11 Jun 08
Le Mans, featuring Steve McQueen
Now we don't exactly want to encourage you to bring out the inner couch potato in your dad, but there are loads of great videos out there for the petrolhead-inclined cineaste.
Grand Prix (1966) looks a little dated these days, but it is over 40 years old now and comes from an era when men were men and racing drivers were men too.
On a similar tip, there's Le Mans, Steve McQueen's labour of love that chronicles a battle between Ferrari and Porsche at the famous 24-hour race. Many of the stunning race sequences were actually filmed during the actual race in 1970. And it has McQueen at his slow-burning best.

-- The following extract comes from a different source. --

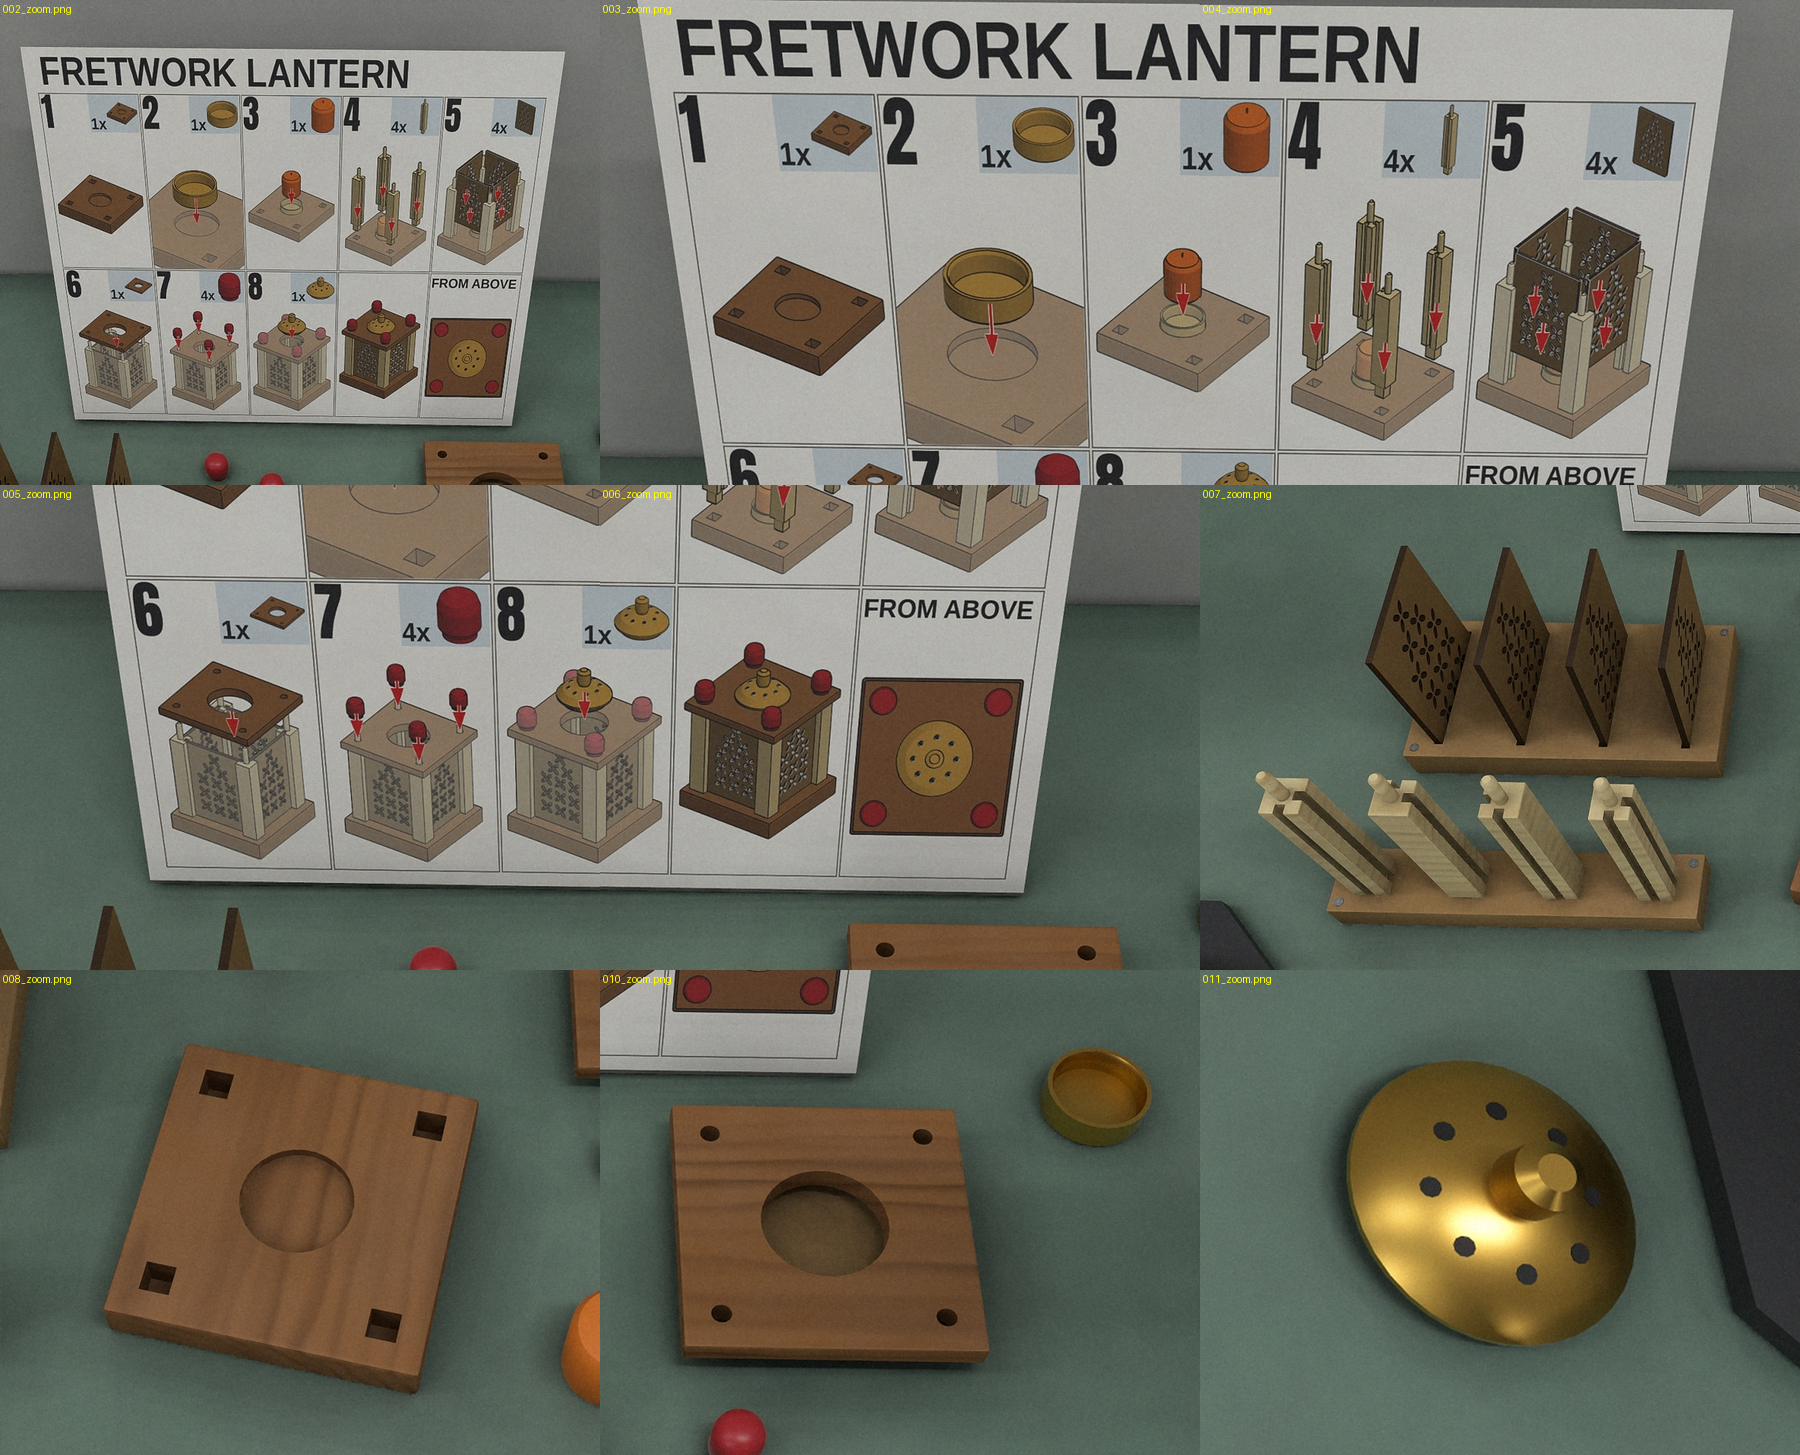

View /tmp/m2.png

Claude Lelouche's C'etait un Rendezvous is another 70s classic, showing a high-speed dash across Paris. Shot in real-time, the film is surrounded by a series of myths involving the identity of the driver, the make of car and how he managed to pull it off. It's not big, it's not clever, but it is certainly unforgettable.
Two-Lane Blacktop
Also from the 70s is a trio of counter-cultural celluloid car classics that just have to be seen - Vanishing Point, The Driver and Two-Lane Blacktop. All three are wonderful snapshots in time that reveal a lot about both the US and Hollywood at that time, although they persuade your dad to grow his hair long.
Then there's a whole series of crime movies that have a car chases as an integral part of the plot: choose from The Italian Job, Bullitt, The French Connection, Ronin, To Live and Die in LA, and all the Bourne movies (The Bourne Identity, The Bourne Supremacy and The Bourne Ultimatum), which are available as a box set.
Bringing us bang up to date is Quentin Tarantino's last movie, Death Proof, a modern exploitation flick about a homicidal misogynistic stunt driver who kills women with his modified 'death proof' car. The final chase sequence will be seen as a classic in years to come, so get dad onboard now.